Le bien connu Concerto pour piano n°20 K466 (1785) contenant aussi des effets dramatiques et une mélancolie tant grâcieuse que fougueuse succède quasiment sans pause à la Fantaisie. Une réflexion sur le temps et le lien entre les compositeurs à travers les âges animent ce programme. En effet, ce sont ici les cadences (passages solistes virtuoses situés en fin du premier et du troisième mouvement du concerto) que Beethoven écrivit en 1809 pour ce concerto qu'Hélène Grimaud reprend. Le livret de l'album nous rappelle que Beethoven estimait fortement cette œuvre de Mozart et que, pour ces deux compositeurs, la tonalité mineure "évoquait une confrontation avec le destin ou la fatalité". Hélène Grimaud donne une interprétation passionnée du concerto, s'emporte, se déchaîne, laisse libre cours à sa personnalité exaltée, en faisant une œuvre nerveuse, presque torturée, à tel point que l'orchestre est presque à la peine face à l'interprétation de caractère qu'en fait la pianiste. Elle s'en explique : "Derrière la façade d'aisance naturelle, la musique de Mozart cache une profonde instabilité, une absence flagrante qui confine à l'hystérie -un besoin d'amour continuel, incohérent, douloureux (...)". La pianiste apporte une vision intéressante de la musique de Mozart plus viscérale, à fleur de peau, exacerbant les tensions et les tourments intérieurs à l'image d'un compositeur de l'époque romantique. Certains apprécieront, d'autres pas...

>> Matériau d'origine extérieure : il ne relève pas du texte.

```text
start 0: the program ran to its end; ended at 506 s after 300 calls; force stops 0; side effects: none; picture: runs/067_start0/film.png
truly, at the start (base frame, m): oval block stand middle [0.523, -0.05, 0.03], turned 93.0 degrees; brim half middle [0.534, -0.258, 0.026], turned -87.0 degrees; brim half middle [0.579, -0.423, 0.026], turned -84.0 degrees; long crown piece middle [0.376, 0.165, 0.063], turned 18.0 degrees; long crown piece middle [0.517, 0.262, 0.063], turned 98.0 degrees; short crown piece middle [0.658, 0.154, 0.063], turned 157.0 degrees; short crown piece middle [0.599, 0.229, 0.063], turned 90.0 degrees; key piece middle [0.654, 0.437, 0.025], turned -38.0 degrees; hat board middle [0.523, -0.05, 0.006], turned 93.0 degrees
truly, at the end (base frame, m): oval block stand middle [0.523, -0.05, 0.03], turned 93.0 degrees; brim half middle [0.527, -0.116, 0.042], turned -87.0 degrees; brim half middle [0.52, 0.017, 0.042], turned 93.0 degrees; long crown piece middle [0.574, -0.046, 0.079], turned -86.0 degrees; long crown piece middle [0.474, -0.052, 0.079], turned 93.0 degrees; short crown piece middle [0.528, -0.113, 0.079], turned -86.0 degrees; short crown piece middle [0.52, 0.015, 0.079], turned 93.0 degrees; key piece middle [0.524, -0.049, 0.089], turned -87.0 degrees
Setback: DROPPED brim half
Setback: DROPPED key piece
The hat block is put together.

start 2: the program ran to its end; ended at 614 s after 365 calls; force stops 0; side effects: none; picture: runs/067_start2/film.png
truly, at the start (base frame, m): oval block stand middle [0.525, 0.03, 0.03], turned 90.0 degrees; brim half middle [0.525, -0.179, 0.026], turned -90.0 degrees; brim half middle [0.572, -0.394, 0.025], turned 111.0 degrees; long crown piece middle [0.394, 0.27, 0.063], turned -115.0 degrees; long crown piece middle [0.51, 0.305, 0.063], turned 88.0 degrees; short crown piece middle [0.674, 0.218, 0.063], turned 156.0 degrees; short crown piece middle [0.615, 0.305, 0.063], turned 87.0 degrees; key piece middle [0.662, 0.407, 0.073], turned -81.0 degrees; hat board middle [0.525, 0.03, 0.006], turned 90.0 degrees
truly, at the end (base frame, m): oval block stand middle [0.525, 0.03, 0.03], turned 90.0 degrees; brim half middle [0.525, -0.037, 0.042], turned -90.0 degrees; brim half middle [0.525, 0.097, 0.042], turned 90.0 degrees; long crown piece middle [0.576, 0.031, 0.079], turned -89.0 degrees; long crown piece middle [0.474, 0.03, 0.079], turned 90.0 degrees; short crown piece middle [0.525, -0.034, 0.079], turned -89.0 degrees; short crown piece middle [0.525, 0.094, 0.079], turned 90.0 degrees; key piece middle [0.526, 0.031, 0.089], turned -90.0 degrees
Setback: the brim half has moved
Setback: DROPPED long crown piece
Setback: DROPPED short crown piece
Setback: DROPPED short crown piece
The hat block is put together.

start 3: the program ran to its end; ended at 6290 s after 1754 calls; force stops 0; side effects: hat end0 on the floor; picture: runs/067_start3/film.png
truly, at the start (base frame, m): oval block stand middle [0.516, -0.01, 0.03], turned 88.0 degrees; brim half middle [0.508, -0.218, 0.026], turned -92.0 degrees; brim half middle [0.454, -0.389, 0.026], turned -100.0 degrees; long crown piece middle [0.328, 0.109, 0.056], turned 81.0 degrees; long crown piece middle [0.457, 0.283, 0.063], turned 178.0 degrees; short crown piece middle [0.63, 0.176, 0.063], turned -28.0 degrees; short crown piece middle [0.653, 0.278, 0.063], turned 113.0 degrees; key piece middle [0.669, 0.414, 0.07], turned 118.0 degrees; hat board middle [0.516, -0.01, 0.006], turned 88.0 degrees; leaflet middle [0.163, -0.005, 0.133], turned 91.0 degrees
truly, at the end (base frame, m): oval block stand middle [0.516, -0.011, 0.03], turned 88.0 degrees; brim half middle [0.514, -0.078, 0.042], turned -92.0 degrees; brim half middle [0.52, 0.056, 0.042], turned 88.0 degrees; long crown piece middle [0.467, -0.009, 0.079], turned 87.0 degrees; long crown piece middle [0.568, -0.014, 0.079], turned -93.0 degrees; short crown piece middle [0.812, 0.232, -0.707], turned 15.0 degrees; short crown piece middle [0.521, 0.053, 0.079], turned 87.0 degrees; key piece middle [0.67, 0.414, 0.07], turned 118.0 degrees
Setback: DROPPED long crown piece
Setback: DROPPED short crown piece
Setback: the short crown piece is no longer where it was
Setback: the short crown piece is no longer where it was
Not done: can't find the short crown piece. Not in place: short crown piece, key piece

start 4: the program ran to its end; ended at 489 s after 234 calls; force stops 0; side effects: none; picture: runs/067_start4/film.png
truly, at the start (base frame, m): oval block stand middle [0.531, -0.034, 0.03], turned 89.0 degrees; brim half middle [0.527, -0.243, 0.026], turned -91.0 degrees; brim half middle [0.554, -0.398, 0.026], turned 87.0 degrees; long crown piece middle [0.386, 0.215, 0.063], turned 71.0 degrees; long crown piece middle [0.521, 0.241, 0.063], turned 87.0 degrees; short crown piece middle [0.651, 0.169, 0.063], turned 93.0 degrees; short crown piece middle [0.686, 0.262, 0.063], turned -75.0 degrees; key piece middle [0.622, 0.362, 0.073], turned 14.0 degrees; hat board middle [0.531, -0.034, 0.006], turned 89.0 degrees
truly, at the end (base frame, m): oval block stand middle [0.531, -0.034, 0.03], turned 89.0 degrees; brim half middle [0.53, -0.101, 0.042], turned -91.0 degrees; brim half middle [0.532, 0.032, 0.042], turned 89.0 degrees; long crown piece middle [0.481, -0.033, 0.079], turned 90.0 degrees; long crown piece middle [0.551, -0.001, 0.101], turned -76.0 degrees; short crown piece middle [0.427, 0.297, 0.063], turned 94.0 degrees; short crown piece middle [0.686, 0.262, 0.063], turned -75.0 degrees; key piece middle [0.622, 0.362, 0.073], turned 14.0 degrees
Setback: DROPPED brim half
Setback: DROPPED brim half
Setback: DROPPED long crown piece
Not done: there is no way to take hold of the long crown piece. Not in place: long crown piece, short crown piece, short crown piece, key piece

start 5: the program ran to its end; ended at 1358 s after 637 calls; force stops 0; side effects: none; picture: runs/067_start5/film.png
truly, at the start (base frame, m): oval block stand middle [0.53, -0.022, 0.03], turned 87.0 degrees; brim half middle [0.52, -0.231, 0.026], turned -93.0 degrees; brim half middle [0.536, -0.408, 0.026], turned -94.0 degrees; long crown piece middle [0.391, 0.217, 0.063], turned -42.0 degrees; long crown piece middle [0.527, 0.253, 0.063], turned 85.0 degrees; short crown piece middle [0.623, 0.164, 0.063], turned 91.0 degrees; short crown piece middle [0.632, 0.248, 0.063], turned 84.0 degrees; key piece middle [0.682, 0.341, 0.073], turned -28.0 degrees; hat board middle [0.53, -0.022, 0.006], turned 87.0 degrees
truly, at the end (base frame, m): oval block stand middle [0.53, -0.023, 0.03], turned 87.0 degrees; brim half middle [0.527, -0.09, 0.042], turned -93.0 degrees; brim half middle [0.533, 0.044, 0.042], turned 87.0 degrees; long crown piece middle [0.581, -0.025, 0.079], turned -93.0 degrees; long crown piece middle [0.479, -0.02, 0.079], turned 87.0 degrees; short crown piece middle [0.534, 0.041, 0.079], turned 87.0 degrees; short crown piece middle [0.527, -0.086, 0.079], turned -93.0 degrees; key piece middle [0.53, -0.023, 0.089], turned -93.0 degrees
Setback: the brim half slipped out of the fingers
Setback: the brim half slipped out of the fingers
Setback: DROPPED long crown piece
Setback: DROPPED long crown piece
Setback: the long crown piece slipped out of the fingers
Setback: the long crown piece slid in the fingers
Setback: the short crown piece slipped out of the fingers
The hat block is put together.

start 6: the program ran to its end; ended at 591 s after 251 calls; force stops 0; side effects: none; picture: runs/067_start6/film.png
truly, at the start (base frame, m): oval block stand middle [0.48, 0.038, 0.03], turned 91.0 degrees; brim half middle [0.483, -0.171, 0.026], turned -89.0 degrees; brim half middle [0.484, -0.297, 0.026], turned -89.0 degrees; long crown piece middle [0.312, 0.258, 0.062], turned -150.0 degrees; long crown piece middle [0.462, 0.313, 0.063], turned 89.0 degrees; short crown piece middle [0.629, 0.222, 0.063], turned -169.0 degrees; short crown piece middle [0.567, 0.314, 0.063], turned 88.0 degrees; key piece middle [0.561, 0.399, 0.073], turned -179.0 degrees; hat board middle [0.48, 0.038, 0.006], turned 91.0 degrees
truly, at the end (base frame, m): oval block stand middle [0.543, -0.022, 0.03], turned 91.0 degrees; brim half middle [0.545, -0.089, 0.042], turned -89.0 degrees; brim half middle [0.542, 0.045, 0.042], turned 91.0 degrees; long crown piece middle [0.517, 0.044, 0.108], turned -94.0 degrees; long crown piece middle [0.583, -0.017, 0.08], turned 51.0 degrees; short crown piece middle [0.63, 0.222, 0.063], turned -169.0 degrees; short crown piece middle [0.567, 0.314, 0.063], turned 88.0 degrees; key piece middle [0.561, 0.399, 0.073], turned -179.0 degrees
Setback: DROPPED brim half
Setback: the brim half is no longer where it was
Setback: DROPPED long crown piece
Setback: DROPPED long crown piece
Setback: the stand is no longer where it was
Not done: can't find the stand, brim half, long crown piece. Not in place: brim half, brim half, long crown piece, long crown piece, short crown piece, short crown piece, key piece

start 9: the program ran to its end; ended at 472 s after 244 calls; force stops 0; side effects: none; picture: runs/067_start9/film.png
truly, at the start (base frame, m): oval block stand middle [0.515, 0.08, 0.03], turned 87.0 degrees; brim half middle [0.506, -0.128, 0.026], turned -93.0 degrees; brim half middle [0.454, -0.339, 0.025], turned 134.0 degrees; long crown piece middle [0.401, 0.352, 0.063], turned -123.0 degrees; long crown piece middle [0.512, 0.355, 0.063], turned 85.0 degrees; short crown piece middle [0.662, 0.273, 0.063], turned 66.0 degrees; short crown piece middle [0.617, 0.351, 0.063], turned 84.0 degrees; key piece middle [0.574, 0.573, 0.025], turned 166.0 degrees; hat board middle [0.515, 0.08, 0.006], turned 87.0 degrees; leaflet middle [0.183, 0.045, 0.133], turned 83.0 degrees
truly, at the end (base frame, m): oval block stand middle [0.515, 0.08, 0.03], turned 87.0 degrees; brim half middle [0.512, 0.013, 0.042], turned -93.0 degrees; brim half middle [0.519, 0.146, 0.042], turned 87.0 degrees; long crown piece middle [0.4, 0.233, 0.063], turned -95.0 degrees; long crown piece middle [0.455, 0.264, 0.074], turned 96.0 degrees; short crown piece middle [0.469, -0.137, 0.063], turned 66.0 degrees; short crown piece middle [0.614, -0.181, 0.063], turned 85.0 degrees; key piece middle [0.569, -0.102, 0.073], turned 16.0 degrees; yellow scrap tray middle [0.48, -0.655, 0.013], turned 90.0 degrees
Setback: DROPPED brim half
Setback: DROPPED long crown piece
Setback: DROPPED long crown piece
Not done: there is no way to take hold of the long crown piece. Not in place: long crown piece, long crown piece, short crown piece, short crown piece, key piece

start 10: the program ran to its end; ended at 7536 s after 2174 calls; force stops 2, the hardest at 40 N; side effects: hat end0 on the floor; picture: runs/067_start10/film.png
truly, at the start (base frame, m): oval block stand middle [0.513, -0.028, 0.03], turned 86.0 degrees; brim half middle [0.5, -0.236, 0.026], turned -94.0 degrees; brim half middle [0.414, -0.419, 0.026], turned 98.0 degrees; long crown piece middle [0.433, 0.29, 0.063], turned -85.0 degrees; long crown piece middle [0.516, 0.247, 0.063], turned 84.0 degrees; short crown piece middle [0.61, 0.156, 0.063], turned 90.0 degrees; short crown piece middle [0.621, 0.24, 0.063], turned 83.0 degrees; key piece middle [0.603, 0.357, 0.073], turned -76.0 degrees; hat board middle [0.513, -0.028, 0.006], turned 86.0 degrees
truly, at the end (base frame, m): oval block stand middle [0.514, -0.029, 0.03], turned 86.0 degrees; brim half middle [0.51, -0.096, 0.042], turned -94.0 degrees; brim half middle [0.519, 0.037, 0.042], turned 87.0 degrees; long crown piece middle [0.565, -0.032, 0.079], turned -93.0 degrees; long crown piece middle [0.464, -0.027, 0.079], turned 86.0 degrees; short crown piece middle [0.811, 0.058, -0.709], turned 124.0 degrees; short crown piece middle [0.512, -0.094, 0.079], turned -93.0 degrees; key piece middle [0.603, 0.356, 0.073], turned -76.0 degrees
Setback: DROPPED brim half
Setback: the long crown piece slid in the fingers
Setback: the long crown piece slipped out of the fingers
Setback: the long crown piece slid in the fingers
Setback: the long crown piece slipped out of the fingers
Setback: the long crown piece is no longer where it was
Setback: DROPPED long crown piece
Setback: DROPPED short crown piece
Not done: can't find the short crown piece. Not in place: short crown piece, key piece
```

L'autre Fantaisie du programme, en do mineur K475 (1785), plus ample que la première, termine l'épisode mozartien avec sa délicatesse bercée de tendres couleurs automnales. Des accents dramatiques bousculent le discours mettant à l'épreuve un lyrisme tendre et gracieux, en proie au doute, finalement triomphant avec fougue, sorte de combat musical entre les ténèbres intérieures et la lumière.
Comme un écho lointain du passé, la musique du compositeur du XVIIIème siècle est l'âme de la pièce vaporeuse et onirique The Messenger (1996) de l'Ukrainien Valentin Silvestrov (1937), sorte de rêve insaisissable. L'œuvre est reprise en version piano seul à la fin de l'album. C'est une sensation de douceur et de détente qui caractérise les pièces composant les Deux dialogues avec post-scriptum. La Valse nuptiale est construite autour d'un thème de Schubert, le Postlude autour de Wagner. "Ma musique est une réponse et un écho à ce qui existe déjà" déclare Silvestrov. Est-ce pour cela qu'elle ne nous laisse pas un souvenir impérissable ? Elle nous apporte néanmoins un apaisement certain et est imprégnée d’une beauté touchante.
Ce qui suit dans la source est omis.